“How often do you worry about being forced out of your home due to increased rent or cost of living?”

“Do you feel safe walking in your neighborhood during the day?”

“What services have you or anyone in your family accessed in the last 12 months?”

Theses are just three of the many questions being asked of parents this month, as the second Mission Promise Neighborhood survey is well underway. This survey, conducted every other year, is mandated by the U.S. Department of Education, the main funder of the initiative; however, these are questions already being asked daily by Mission Promise Neighborhood partners and staff, always looking for ways to better families’ lives.

Explains Director of Evaluation Monica Lopez, “Data is vital to this education initiative. Information gives us the ability to act according to what we see is important to our community. We want to make data actionable.

These comments are echoed by Evaluation Analyst Morgan Buras-Finlay, spearheading the survey with Lopez to ensure the most accurate information is garnered: “I am excited to dig into data to better the initiative’s providing of services. Data is where it all begins so that families can succeed and students can achieve.”

What was learned from the 2014 survey
When the initial Mission Promise Neighborhood survey was conducted in 2014, guidance was put forth from the Urban Institute, an organization with a mission to “conduct sophisticated research to understand and solve real-world challenges in a rapidly urbanizing environment.” In their guidance document, the Urban Institute recommended a survey approach as the gold standard for Promise Neighborhoods. In their efforts to meet the rigor of a census, three-person teams of interviewers hit the streets with maps denoting addresses for their visits, these volunteers painstakingly knocking on doors of designated buildings in the initiative’s footprint. This proved challenging, for the majority of housing in the Mission comprises multi-unit buildings, meaning randomization was difficult.

The main obstacle was that surveyors had a difficult time finding people at home during canvassing. At times, residents felt uncomfortable opening the door to strangers. Additionally, those who did answer the door did not always fit the needed demographic: Latinos with children. This translated to just 65 surveys being completed after three weeks of canvassing six days a week, with morning and afternoon shifts.

Given the poor return on investment, the evaluation team changed course: strategic locations were chosen to find respondents that fit the demographic and had time to take the survey, with a $10 gift card as an incentive for anyone who answered all of the questions.

The new strategy increased the number of surveys to 350, with data then analyzed to better understand the needs of Mission Promise Neighborhood families.

The new model for 2016
To streamline the survey process this year, Director Lopez drafted a more-targeted proposal – a strategy that made better sense for optimizing the gathering of information on Latinos with very young and/or school-age children.
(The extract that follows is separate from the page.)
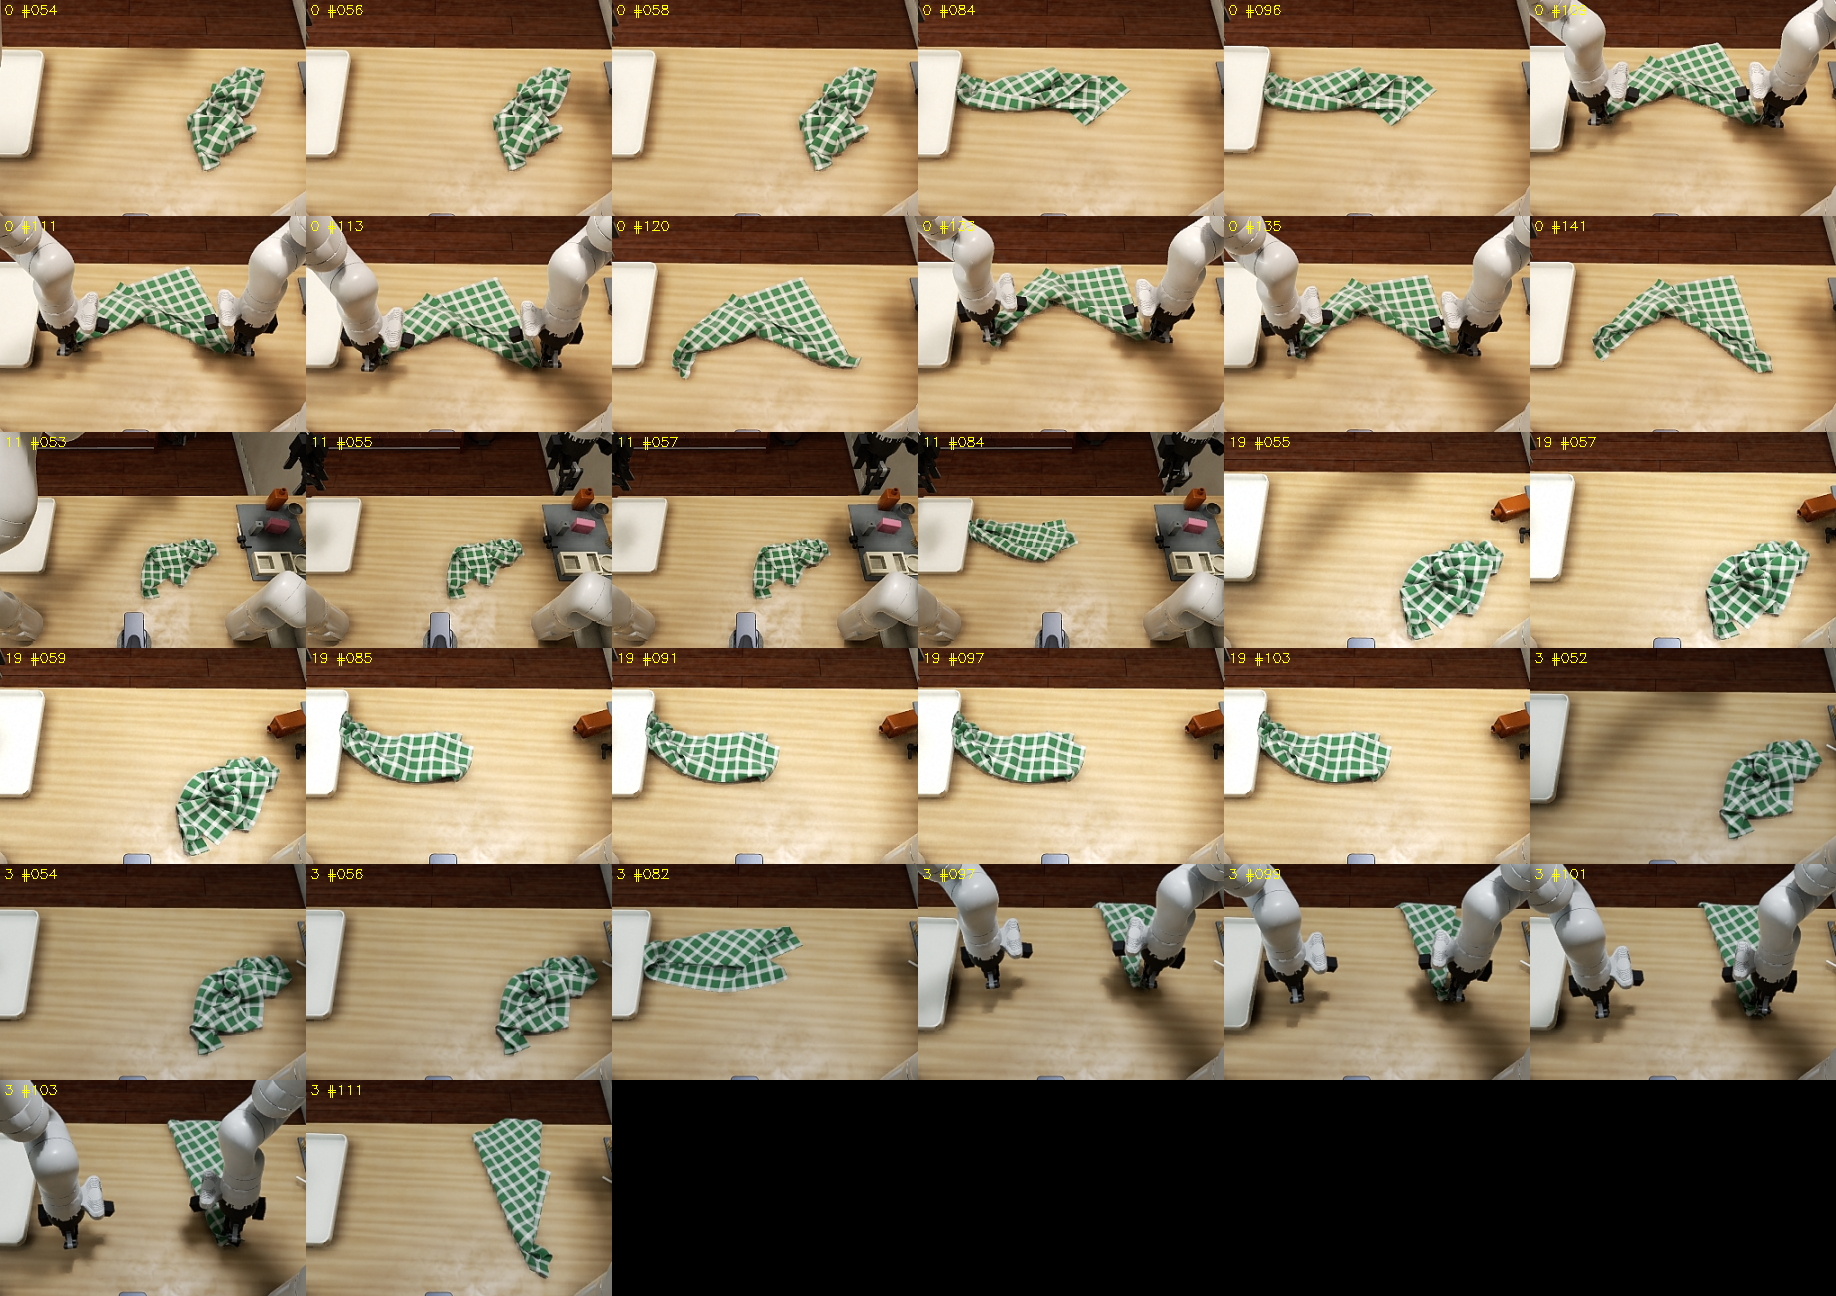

It was also decided that a $50 gift card would be a good incentive for parents completing a longer survey. The incentive has definitely encouraged more families to take the survey.

In terms of outreach, postcards alerting families of a possible call were distributed throughout the Mission, plus some were mailed to families with children, as determined by the Mission Promise Neighborhood partner shared Salesforce database. The idea was to take away any fear of taking such a call and answering personal questions. An ad also ran in a local Spanish-language newspaper.

Data is currently being collected via phone calls to a random sample of households with children attending schools in the Mission Promise Neighborhood footprint. Survey interviews are being administered by seven trained bilingual, bicultural research assistants. Some of these research assistants have ties to the Mission; two of them have even been part of Mission Promise Neighborhood programs, as one has provided free tax preparation program and another has participated in the Mission Techies young adult program at MEDA, the initiative’s lead agency.

Mission Promise Neighborhood’s goal is to accommodate interviewees via appointments at convenient times, conduct surveys in-person and provide options for those who wish to participate. For example, if the prospective interviewees cannot speak at the time called, they can set up an appointment for later. This can even be at nighttime, with research assistants willing to take that extra step for the sake of data collection.

The protection of anonymity is paramount, with answers never tied to survey respondents’ names or other personal information.

The neighborhood survey is child-focused, so information about all of the children in the household is collected. Collecting data for all children is something new this year, as in the previous administration only data for one child in designated age brackets was collected. Age brackets are: infants and toddlers ages 0-5; kindergartners to 8th-graders (elementary and middle school); 9th- to 12th-graders (high school); and those out of high school, but under 24 years of age and still living at home.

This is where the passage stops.